1 Samuel — Chapter 8
Verse 5
The elders of Israel: \"Behold thou art old, and thy sons walk not in thy ways: make us a king to judge us, as all the nations have.\" Four causes of the petition: (1) Samuel's old age; (2) his sons' corruption; (3) desire for kingly splendour; (4) fear of the king of Ammon. Lapide: Israel sinned in this petition, because (1) they acted without consulting God; (2) they wanted to cast off God's immediate royal dominion over them (Josephus: God had instituted a Theocracy = Deocracy in Israel); (3) they insulted Samuel; (4) they wanted a Gentile-style tyrannical king.
Verse 7
They have not rejected thee, but me, that I should not reign over them. Lapide applies this to all contempt of ecclesiastical superiors, citing Ignatius to the Magnesians: \"Terrible it is to contradict such a one; for not man but God is deceived, as the Lord said to Samuel: they have not rejected thee, but me.\" And Cyprian: \"How can they escape God's punishment who contemn the priests?\" And Cyrillus Alexandrinus: \"The persecution of Apostles ascends to him who raised them to the apostolate; so too here.\"
Verse 9
Yet protest solemnly unto them, and shew them the manner of the king that shall reign over them.
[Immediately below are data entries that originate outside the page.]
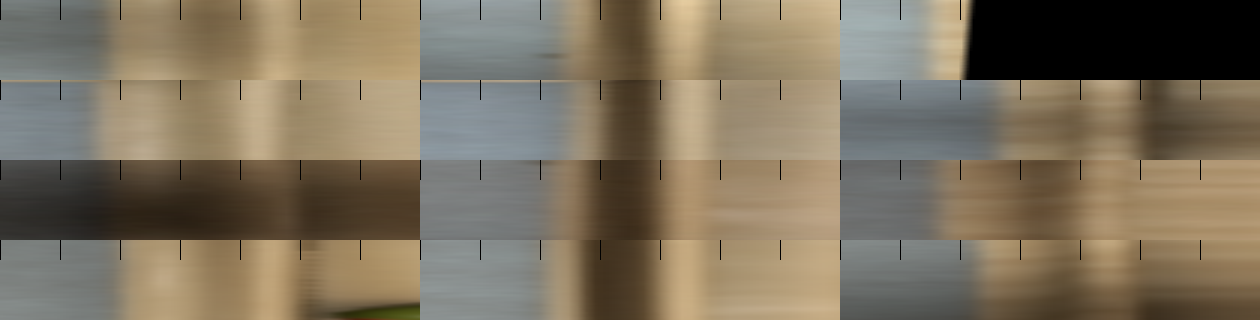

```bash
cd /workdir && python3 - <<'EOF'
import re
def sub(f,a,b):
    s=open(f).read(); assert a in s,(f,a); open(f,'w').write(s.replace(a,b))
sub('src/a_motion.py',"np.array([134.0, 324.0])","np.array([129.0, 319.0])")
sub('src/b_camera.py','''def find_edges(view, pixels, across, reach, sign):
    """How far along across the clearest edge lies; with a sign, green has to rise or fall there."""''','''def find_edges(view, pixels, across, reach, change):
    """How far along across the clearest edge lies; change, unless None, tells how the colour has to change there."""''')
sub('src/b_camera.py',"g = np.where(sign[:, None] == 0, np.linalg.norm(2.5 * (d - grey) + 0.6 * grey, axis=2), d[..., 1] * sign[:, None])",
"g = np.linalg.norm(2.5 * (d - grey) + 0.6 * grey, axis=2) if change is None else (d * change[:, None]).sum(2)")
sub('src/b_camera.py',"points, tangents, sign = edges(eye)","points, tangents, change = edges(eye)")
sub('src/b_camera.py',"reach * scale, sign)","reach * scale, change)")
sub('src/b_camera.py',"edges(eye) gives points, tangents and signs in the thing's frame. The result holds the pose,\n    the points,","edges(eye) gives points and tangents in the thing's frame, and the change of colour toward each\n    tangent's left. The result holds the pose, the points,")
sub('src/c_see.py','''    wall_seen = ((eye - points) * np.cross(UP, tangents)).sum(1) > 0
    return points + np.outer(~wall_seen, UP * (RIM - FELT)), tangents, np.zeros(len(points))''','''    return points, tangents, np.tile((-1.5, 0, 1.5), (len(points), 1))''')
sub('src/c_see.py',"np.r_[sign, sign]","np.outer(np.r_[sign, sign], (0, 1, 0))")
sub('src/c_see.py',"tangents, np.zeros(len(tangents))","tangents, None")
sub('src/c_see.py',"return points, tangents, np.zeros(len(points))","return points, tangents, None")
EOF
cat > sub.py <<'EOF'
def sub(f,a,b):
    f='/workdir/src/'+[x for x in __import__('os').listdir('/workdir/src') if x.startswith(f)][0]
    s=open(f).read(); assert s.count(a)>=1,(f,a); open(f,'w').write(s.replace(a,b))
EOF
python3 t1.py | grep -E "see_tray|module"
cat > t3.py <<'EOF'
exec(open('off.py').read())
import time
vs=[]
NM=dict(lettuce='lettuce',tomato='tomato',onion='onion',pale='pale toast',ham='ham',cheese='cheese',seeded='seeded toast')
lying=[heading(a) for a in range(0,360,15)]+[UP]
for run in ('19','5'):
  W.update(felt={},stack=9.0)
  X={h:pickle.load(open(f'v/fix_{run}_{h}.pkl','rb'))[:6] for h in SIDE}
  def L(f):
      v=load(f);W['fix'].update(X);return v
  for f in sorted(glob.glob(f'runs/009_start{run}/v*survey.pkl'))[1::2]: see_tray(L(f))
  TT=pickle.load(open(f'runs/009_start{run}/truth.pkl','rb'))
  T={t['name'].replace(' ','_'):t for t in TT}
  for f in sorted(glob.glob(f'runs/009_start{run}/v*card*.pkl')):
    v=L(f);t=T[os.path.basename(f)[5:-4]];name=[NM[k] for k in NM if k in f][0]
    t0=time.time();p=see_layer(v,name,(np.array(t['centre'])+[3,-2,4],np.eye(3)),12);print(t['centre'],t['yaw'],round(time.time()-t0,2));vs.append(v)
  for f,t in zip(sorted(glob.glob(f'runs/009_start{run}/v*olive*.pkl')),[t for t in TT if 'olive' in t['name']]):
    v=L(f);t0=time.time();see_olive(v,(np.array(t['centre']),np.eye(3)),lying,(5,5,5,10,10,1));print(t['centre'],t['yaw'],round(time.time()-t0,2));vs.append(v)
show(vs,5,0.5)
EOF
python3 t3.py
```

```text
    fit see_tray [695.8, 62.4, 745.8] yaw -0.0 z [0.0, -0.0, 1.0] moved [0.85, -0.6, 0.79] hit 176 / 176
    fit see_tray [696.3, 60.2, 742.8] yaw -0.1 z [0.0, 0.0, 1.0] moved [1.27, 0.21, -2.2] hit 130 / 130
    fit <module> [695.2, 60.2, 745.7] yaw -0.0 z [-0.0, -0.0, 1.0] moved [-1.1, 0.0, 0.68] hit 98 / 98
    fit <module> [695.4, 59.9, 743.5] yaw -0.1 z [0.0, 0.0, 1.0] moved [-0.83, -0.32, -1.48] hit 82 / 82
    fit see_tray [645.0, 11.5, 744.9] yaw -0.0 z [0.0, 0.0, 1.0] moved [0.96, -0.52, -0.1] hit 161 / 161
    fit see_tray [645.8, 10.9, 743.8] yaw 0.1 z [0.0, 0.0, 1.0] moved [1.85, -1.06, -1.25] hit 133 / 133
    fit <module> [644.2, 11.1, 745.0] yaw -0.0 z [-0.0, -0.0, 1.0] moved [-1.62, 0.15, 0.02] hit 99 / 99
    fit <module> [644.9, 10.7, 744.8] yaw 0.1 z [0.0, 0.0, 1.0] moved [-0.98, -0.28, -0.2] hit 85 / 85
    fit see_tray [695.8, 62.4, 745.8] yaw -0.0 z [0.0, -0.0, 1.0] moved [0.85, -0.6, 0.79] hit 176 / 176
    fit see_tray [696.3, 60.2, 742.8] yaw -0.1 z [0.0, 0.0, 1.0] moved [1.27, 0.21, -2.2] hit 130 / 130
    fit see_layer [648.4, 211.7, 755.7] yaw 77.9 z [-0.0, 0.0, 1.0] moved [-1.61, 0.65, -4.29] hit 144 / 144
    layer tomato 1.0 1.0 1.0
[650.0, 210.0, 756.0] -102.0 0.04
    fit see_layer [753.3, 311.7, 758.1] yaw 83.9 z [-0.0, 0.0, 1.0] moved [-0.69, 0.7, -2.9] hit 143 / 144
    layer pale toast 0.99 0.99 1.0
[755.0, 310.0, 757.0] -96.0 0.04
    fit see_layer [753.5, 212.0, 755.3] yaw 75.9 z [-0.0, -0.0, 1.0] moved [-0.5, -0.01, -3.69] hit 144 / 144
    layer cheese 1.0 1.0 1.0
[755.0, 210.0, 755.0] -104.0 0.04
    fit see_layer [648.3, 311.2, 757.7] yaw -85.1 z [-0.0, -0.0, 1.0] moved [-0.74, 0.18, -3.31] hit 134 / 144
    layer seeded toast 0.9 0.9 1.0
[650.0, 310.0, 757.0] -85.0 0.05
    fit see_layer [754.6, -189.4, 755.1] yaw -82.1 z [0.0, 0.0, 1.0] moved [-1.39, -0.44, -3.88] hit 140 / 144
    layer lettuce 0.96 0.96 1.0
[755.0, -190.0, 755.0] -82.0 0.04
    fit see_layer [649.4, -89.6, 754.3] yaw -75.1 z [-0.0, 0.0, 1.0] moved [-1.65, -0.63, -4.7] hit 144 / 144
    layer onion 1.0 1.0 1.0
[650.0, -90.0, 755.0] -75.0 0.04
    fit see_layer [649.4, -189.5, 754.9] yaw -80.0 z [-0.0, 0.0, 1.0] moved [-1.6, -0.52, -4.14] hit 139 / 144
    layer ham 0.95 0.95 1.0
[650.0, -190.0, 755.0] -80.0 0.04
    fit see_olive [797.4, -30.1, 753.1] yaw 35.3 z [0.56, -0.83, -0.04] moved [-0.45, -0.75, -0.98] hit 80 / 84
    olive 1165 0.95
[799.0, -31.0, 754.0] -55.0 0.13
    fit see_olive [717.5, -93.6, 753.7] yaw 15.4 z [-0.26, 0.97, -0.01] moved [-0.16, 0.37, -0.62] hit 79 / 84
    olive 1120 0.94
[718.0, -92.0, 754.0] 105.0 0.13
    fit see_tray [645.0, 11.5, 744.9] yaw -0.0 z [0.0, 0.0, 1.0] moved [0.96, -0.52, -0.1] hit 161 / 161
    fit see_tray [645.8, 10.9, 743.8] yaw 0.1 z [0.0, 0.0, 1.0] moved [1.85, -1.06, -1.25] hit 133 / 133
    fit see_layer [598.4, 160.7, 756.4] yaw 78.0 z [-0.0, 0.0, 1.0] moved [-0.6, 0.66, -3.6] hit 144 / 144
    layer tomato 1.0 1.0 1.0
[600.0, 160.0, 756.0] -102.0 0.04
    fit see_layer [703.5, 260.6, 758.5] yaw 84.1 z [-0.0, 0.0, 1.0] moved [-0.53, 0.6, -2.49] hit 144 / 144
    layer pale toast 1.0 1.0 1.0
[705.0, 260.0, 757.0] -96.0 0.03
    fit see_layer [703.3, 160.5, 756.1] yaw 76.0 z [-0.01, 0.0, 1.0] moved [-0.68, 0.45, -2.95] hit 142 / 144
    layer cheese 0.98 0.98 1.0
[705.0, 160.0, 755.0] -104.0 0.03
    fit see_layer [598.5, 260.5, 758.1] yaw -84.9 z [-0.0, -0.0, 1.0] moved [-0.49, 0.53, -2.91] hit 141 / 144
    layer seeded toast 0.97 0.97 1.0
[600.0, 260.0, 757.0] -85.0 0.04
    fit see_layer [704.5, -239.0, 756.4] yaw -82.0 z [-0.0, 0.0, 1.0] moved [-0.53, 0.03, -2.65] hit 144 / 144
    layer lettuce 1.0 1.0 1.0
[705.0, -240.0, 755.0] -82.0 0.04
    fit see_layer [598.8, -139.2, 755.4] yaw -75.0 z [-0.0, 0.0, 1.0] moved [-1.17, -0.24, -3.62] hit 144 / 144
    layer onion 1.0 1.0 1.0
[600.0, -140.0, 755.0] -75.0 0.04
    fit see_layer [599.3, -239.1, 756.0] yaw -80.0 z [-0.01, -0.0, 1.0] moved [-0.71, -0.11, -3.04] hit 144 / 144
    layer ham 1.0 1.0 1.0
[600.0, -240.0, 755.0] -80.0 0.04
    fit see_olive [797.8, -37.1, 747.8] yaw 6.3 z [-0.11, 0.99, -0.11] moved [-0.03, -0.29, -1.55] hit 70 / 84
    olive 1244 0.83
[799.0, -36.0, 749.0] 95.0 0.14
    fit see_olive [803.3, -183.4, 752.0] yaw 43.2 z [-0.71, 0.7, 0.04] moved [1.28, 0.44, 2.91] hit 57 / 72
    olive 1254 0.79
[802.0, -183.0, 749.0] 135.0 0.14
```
God as a deterrent and warning, not a sanction, recounts the burdens of royal tyranny (Gregory): \"The rights of men are proposed to those who despise the rights of God; to those who rejected the mild and salutary counsels of divinity, the hard and intolerable burdens of human servitude are proclaimed.\"
Verse 11
This will be the right of the king who shall reign over you: He will take your sons... Lapide: this law of the king describes not the just rights of a Christian prince but the tyrannical exactions of Gentile kings (Persians, Chaldaeans, Turks). Augustine: \"Remove justice and what are kingdoms but great robberies?\" Xenophon's Socrates: \"A king is chosen not to care for himself softly but that through him those who chose him may live well and happily.\" Seneca: \"The commonwealth is not the prince's; the prince is the commonwealth's.\"
Verse 19
And the people refused to obey the voice of Samuel, and they said: Nay; but there shall be a king over us, that we also may be like all nations. Lapide: the Israelites themselves later admitted (12:19): \"We have added to all our sins this evil, to ask for a king.\" The desire to be like the nations was a rejection of their special dignity as God's peculiar people.